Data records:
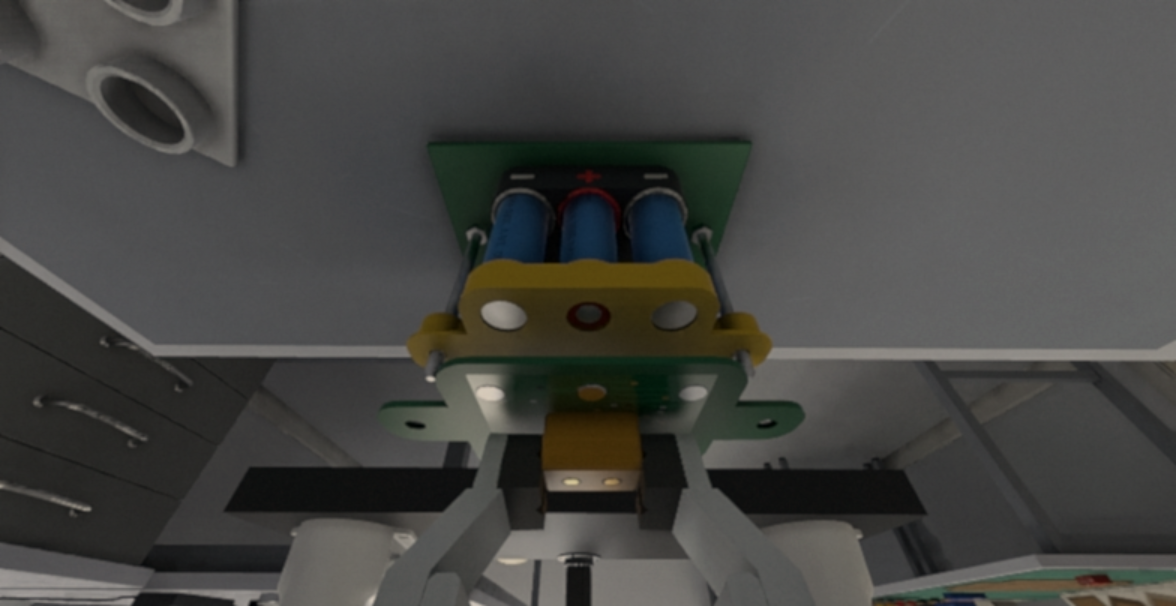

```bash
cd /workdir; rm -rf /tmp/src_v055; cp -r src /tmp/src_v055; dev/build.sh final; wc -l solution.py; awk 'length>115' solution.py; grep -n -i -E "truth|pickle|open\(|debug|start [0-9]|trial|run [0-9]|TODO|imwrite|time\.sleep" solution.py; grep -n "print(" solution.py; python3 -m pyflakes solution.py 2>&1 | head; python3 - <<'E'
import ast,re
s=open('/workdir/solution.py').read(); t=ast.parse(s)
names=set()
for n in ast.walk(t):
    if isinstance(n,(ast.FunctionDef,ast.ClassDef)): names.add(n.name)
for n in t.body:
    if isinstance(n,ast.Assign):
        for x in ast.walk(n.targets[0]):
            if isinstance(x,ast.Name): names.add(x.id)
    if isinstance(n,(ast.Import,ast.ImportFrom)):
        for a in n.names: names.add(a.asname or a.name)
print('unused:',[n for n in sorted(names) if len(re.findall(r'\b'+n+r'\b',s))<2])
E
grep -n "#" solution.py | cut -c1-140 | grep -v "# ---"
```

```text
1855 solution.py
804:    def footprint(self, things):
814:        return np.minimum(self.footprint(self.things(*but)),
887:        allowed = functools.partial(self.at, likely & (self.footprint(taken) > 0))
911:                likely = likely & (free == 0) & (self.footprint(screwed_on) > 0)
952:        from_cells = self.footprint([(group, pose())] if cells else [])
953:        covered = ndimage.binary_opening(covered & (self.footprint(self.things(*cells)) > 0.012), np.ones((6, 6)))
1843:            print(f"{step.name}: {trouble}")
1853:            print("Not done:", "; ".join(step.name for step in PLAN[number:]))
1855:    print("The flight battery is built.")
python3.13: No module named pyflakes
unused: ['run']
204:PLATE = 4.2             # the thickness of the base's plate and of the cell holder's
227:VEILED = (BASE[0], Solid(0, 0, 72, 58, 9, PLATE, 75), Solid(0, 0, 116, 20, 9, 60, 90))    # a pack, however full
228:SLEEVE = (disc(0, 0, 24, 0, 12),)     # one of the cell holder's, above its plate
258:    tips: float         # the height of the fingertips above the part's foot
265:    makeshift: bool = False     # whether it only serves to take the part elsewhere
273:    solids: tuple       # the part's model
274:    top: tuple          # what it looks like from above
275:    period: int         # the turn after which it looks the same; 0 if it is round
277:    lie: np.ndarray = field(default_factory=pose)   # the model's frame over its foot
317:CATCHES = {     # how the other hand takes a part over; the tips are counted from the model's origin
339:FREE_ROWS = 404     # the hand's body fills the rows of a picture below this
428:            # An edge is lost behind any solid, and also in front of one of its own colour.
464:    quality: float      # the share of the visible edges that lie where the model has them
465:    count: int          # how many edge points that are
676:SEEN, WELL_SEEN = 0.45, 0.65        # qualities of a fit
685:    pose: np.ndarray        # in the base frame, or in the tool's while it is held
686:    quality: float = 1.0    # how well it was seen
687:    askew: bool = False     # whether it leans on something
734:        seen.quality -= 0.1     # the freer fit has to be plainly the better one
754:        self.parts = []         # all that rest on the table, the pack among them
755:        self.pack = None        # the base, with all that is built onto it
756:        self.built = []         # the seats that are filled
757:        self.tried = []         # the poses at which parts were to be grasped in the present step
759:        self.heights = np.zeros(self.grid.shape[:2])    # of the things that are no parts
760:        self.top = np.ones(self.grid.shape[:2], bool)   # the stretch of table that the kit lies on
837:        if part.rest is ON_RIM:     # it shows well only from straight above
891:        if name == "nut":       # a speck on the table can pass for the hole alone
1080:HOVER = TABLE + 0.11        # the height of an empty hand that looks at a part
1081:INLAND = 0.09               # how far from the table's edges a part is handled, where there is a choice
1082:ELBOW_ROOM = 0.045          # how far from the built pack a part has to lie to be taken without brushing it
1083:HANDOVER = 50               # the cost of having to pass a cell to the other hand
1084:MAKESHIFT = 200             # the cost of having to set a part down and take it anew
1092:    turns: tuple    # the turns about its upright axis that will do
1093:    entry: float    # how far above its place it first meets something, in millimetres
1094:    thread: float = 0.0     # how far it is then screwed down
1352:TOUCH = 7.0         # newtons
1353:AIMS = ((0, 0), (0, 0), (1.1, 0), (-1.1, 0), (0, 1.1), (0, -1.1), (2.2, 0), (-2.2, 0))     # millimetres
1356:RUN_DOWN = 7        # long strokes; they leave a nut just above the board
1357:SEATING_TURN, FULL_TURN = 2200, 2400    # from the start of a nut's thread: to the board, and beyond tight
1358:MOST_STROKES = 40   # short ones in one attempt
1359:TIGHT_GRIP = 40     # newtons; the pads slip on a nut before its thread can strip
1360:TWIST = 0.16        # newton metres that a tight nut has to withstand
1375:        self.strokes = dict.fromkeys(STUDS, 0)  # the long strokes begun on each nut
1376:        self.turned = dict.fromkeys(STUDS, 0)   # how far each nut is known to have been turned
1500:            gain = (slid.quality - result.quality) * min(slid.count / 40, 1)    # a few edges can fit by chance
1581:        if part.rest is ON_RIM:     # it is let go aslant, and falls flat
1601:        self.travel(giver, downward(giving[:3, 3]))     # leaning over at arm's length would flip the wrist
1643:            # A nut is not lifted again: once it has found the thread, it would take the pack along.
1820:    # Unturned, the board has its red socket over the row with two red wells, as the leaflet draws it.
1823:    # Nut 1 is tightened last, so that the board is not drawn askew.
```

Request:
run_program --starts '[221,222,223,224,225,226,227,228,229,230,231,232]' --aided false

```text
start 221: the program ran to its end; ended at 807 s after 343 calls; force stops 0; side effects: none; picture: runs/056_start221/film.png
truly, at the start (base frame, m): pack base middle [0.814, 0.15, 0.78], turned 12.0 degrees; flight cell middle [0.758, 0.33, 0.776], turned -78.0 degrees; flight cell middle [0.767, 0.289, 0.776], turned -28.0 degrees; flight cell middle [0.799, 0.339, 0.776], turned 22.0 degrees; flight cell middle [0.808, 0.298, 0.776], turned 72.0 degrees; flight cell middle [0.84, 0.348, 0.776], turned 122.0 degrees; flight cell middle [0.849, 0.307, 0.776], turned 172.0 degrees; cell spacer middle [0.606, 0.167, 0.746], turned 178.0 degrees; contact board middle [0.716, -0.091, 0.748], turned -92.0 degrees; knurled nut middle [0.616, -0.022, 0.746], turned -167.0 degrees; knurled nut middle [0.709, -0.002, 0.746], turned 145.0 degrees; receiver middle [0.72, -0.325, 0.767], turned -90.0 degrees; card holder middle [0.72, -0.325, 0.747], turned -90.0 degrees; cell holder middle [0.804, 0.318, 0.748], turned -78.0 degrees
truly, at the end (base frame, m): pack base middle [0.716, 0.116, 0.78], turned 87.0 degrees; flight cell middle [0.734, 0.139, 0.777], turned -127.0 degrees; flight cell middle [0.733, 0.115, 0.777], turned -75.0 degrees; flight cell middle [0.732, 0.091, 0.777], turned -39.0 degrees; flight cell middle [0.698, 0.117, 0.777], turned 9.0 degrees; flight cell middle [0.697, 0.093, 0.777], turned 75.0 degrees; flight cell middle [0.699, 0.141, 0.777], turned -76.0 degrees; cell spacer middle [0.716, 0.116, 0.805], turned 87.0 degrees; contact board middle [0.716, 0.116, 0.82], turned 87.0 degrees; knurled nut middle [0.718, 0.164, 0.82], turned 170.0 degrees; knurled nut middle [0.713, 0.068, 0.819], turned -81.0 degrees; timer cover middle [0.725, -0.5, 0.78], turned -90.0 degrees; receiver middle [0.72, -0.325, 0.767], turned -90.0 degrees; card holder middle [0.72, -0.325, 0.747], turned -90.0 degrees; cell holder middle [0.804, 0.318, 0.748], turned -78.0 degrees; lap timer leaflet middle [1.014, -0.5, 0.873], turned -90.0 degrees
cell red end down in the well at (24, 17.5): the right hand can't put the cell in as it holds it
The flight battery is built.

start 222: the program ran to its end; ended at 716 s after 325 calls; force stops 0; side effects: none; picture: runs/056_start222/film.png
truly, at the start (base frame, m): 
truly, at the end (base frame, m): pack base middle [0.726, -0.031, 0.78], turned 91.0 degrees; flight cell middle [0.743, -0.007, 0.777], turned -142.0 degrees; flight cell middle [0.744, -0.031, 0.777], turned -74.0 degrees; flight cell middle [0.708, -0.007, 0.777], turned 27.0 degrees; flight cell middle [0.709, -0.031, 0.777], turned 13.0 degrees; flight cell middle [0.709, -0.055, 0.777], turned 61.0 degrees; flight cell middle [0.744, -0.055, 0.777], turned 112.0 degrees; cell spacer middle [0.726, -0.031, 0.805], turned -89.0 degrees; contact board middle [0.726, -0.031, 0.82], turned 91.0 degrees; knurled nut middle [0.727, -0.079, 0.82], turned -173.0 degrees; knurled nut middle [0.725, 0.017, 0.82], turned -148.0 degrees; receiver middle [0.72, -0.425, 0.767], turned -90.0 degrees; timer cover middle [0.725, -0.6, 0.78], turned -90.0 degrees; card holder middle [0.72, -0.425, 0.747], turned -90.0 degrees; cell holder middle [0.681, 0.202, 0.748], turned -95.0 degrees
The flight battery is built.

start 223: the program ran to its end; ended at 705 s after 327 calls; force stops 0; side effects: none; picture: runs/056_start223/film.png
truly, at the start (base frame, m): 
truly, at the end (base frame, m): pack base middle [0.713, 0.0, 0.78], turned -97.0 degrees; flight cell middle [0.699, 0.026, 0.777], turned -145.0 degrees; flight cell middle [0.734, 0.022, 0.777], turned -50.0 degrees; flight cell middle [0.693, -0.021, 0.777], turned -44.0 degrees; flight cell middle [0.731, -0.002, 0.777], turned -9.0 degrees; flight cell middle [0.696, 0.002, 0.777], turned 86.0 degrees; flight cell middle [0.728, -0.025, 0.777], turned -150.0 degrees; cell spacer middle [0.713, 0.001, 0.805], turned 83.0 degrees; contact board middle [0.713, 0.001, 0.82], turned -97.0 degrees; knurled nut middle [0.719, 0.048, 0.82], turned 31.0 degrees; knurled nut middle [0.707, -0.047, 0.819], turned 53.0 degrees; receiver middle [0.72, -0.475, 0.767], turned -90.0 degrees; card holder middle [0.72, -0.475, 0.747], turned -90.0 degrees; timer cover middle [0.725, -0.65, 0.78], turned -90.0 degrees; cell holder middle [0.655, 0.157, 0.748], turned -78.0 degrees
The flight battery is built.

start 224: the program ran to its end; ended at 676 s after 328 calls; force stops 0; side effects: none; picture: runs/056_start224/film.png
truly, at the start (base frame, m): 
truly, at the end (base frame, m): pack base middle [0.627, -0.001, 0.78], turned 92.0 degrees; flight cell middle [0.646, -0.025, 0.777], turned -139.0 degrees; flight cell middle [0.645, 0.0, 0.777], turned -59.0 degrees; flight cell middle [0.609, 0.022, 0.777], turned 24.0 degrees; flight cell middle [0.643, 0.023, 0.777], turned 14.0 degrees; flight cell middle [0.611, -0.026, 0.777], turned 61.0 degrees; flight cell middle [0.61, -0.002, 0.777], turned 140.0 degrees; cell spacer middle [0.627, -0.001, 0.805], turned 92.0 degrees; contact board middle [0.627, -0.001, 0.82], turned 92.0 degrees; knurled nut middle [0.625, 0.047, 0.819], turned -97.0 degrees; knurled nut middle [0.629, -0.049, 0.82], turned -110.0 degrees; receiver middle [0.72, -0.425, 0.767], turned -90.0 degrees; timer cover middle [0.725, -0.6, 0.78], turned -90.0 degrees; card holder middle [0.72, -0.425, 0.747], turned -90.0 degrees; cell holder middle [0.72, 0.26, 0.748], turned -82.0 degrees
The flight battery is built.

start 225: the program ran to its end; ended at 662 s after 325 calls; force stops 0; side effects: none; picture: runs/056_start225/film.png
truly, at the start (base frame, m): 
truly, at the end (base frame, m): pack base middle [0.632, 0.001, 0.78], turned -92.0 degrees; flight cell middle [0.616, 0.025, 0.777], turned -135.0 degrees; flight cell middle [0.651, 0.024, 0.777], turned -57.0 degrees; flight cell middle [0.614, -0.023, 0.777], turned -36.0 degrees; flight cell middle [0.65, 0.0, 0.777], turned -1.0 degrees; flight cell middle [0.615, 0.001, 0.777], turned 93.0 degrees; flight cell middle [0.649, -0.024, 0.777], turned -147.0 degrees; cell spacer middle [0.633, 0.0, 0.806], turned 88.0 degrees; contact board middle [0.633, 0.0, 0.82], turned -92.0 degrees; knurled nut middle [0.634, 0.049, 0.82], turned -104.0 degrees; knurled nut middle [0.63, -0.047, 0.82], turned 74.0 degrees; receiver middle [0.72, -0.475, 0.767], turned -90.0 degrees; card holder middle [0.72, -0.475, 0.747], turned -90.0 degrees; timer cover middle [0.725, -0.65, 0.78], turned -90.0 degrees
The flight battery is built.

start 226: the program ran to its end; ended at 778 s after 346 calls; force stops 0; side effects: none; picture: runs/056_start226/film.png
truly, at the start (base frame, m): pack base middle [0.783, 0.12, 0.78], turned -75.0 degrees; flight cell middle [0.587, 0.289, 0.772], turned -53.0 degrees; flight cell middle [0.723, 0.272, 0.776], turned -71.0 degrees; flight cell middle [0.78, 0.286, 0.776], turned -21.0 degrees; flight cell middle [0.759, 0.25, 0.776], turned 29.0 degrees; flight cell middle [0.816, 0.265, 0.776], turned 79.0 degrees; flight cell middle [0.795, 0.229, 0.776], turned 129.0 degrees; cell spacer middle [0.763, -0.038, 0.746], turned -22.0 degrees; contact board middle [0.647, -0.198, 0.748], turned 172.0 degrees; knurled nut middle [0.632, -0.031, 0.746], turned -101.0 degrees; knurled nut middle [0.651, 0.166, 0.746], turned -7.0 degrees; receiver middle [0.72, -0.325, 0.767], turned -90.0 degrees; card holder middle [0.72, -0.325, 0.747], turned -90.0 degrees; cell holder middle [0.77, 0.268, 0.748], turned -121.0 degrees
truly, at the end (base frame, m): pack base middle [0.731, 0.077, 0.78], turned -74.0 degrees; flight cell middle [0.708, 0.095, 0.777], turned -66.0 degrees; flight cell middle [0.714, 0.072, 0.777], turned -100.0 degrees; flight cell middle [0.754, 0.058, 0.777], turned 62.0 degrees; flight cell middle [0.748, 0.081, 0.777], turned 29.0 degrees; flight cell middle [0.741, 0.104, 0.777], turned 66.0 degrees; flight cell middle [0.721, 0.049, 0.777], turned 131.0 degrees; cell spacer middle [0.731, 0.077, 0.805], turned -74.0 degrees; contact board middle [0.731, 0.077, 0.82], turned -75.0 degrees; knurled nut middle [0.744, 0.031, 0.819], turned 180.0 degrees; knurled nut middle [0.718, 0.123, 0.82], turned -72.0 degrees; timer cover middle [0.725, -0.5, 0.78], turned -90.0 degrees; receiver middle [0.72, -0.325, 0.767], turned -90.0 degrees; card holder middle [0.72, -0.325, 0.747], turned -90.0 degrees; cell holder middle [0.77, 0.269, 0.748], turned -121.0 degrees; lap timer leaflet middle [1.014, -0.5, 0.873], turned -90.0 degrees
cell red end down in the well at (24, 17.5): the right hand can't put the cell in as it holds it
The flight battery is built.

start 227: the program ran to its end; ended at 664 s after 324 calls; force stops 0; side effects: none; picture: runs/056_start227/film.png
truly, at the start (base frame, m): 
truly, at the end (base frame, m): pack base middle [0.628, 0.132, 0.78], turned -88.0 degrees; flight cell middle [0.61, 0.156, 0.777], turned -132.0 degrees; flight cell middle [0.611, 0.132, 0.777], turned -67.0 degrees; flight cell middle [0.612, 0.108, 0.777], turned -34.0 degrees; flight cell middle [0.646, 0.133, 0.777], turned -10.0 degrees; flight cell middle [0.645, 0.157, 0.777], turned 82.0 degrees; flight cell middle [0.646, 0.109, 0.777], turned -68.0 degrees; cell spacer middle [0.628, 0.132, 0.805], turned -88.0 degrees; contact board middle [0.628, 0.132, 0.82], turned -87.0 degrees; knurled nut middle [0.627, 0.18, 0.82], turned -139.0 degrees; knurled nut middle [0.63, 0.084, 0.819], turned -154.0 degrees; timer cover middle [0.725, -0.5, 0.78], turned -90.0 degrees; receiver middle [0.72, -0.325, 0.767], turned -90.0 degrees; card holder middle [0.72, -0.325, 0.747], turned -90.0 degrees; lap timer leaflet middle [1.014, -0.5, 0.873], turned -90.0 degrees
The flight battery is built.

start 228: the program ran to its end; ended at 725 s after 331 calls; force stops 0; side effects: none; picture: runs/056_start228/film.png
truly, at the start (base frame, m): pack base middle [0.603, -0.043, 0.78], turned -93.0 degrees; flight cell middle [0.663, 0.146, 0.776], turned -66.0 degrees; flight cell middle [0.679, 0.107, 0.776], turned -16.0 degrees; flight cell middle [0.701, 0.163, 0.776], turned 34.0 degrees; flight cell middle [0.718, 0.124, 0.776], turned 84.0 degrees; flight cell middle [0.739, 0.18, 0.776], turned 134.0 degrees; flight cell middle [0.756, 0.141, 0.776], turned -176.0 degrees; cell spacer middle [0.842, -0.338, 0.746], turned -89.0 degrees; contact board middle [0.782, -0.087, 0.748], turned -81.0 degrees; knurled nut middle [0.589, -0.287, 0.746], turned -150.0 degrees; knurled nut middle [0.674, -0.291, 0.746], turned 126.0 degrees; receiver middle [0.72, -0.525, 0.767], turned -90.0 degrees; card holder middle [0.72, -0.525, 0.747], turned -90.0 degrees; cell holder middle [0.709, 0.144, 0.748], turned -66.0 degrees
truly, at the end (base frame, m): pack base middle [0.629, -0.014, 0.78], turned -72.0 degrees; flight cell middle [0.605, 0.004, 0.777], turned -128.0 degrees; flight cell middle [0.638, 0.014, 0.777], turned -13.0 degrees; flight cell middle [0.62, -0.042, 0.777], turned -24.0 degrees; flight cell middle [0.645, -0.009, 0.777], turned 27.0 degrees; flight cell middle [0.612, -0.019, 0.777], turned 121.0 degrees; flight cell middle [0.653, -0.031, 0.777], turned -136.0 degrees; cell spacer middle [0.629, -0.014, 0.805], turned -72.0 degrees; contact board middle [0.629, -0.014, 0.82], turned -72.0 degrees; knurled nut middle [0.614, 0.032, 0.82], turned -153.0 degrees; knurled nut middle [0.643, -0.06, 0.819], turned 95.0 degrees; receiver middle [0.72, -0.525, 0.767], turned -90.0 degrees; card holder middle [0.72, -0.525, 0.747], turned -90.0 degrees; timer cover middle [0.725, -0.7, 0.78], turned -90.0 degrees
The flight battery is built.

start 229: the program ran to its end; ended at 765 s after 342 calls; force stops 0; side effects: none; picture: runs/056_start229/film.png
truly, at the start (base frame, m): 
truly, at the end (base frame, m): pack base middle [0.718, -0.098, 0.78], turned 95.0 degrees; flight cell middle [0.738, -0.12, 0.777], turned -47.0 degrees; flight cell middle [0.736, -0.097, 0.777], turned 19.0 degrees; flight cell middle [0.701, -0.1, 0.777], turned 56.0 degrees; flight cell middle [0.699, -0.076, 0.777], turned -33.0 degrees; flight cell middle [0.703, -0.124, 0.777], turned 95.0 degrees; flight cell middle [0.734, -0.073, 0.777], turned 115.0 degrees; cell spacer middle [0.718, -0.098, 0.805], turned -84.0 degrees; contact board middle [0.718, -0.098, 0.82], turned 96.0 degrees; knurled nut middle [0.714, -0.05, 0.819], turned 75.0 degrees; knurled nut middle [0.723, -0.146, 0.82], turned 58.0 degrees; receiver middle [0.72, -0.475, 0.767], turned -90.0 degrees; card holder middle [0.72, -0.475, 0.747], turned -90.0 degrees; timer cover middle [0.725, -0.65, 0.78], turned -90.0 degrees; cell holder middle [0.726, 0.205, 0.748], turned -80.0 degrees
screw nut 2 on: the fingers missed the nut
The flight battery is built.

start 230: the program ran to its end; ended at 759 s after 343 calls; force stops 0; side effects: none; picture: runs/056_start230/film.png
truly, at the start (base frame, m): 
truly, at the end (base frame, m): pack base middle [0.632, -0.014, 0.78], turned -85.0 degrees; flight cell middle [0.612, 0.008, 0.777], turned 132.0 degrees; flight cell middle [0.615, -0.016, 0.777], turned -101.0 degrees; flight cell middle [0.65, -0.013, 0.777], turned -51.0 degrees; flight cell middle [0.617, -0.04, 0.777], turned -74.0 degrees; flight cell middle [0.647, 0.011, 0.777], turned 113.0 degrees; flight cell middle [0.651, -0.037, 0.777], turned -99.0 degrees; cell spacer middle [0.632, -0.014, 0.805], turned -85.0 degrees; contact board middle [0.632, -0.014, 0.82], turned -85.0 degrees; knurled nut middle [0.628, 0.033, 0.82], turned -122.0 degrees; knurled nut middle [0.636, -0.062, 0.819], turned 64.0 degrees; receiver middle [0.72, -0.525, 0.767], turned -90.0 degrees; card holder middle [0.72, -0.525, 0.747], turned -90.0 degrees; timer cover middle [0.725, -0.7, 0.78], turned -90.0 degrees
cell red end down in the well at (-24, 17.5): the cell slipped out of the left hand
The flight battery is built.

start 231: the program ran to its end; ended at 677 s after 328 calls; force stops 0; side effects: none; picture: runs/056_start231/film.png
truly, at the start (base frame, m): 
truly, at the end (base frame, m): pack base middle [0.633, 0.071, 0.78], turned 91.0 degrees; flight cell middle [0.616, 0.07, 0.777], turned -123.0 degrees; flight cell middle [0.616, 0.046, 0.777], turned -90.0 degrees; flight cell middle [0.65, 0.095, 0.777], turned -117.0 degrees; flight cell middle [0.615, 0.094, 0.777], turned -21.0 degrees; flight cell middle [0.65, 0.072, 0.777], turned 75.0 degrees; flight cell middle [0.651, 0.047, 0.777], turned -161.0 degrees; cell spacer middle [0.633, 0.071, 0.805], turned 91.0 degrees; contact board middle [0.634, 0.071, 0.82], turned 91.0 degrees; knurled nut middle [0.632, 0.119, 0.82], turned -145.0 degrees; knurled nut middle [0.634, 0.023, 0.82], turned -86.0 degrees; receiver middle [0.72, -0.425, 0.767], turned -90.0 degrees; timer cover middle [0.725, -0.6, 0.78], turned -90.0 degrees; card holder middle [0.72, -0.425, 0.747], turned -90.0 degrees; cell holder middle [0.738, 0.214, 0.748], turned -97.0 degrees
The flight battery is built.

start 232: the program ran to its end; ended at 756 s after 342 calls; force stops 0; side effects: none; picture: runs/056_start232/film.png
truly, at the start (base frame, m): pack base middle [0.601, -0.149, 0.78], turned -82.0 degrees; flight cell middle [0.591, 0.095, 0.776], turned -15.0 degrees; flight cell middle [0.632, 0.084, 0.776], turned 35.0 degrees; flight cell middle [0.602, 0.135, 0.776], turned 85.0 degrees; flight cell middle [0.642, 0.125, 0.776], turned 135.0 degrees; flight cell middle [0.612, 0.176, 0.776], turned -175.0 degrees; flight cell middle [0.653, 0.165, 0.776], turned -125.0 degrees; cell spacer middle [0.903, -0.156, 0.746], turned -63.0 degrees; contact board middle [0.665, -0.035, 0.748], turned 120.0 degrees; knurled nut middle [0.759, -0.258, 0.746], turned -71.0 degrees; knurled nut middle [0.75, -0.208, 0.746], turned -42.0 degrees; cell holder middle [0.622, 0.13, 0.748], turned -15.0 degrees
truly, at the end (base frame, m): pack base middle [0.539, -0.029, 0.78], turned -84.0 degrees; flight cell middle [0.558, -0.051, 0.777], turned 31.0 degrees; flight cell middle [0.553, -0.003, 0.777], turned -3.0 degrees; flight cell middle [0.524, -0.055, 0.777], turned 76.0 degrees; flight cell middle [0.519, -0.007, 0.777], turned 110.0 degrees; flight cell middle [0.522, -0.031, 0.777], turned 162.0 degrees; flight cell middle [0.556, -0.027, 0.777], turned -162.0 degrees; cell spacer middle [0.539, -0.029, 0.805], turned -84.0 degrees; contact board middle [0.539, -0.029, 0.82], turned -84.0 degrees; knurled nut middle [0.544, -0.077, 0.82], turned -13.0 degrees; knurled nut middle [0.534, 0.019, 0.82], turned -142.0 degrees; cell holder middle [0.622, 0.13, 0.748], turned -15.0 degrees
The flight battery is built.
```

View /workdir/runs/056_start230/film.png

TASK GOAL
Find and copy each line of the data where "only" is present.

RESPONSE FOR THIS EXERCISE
265:    makeshift: bool = False     # whether it only serves to take the part elsewhere
837:        if part.rest is ON_RIM:     # it shows well only from straight above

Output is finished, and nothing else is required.